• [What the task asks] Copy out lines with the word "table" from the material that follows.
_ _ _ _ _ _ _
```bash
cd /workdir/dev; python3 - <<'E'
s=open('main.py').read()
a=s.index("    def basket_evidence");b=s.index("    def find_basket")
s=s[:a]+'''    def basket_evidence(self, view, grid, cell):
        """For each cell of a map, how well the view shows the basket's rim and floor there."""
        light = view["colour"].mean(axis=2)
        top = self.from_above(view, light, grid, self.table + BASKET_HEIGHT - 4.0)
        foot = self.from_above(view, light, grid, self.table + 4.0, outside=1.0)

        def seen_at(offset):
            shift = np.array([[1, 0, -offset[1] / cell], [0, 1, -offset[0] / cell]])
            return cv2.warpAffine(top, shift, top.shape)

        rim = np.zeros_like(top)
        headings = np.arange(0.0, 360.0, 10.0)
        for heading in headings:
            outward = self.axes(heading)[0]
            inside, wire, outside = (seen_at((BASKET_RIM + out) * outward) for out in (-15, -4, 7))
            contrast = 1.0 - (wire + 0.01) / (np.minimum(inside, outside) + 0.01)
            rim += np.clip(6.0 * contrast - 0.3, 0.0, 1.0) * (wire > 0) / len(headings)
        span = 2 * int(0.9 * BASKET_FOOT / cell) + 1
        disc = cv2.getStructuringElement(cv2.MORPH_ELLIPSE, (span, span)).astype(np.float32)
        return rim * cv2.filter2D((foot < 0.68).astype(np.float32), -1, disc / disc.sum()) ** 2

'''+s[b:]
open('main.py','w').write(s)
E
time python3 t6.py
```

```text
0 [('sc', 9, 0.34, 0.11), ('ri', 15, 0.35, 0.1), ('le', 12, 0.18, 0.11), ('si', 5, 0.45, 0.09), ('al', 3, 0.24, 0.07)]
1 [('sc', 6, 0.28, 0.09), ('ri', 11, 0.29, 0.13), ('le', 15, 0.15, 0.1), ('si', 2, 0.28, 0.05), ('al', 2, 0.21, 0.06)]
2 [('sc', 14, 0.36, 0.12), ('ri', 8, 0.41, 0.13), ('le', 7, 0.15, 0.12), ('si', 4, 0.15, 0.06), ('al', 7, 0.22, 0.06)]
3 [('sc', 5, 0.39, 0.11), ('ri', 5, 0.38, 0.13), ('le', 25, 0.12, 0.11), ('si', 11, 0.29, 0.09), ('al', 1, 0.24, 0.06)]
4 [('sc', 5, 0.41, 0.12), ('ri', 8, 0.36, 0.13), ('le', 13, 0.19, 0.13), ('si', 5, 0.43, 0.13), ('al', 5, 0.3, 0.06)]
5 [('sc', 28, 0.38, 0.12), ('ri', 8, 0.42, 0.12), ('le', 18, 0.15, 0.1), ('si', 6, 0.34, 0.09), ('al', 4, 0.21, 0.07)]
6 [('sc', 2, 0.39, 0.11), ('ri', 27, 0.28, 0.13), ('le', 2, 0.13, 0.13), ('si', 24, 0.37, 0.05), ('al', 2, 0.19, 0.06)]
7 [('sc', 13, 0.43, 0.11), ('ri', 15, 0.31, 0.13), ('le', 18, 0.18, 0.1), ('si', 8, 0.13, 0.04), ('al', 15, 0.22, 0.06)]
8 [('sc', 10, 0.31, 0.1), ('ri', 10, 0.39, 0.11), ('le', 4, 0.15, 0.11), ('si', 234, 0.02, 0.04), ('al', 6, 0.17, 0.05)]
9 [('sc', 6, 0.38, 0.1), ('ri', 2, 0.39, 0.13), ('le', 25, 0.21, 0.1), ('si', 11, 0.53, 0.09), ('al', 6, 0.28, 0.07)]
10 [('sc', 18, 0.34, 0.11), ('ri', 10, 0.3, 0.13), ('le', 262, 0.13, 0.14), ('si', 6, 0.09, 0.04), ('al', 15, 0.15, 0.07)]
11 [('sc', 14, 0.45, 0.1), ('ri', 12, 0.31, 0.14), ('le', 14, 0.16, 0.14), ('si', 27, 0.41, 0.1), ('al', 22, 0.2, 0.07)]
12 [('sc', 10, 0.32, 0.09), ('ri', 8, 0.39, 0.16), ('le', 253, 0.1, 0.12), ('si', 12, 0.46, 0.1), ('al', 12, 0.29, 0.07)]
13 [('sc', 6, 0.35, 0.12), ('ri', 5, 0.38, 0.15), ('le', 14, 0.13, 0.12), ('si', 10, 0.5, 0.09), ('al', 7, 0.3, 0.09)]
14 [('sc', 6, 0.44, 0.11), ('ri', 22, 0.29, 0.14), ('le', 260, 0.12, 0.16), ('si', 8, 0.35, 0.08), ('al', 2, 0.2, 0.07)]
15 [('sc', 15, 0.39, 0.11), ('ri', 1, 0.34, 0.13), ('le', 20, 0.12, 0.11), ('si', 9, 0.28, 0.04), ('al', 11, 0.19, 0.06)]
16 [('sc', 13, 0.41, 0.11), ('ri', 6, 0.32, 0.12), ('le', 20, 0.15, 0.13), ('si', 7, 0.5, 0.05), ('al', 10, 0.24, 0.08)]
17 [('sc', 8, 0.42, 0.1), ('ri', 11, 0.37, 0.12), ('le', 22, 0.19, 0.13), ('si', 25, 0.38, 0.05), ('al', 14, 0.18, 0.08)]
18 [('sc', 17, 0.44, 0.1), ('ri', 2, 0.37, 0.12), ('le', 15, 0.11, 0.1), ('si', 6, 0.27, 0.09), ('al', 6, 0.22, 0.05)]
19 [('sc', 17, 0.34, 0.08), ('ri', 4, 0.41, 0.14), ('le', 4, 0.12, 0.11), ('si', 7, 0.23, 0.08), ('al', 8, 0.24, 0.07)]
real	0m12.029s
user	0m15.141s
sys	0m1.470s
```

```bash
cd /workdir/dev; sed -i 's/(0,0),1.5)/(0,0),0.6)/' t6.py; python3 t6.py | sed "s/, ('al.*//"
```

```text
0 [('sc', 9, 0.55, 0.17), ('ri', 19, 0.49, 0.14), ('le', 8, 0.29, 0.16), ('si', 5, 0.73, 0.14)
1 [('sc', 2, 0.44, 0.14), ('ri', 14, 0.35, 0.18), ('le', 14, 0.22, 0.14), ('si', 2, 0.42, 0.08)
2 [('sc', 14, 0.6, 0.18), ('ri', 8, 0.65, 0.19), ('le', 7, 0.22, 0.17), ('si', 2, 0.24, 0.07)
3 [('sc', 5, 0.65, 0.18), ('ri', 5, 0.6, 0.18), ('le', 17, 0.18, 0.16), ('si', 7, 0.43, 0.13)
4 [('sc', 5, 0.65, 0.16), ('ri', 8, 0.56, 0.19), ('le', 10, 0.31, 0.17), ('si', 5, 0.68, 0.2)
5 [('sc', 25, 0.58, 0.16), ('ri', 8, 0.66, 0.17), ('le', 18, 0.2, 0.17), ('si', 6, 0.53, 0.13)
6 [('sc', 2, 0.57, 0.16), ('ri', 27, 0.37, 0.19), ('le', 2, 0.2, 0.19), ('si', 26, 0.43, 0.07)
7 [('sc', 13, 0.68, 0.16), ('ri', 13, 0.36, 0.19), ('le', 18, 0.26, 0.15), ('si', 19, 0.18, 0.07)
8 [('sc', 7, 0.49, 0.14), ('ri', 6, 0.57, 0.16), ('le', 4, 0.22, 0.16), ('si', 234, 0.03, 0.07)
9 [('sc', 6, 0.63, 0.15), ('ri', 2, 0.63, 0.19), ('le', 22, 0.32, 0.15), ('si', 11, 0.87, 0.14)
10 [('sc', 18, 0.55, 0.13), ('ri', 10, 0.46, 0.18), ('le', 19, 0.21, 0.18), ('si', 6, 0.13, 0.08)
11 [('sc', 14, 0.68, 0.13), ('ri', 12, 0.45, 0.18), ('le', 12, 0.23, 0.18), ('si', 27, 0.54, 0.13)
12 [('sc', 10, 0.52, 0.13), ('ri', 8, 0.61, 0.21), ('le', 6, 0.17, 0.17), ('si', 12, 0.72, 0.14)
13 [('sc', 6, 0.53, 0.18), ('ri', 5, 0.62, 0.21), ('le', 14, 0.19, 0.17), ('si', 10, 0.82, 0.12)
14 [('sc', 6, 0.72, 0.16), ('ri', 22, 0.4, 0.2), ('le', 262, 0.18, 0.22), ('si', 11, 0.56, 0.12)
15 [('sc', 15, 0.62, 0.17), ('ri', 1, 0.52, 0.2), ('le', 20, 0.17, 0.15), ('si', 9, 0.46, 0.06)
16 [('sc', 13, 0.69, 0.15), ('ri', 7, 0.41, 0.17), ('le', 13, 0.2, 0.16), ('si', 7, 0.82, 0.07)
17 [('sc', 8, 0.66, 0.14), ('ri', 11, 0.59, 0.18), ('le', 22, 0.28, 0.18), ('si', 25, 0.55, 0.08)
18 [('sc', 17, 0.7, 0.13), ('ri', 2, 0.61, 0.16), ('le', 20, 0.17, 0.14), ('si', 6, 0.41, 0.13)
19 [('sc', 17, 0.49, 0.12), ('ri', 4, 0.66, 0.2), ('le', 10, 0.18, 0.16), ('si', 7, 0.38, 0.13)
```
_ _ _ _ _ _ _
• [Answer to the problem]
        top = self.from_above(view, light, grid, self.table + BASKET_HEIGHT - 4.0)
        foot = self.from_above(view, light, grid, self.table + 4.0, outside=1.0)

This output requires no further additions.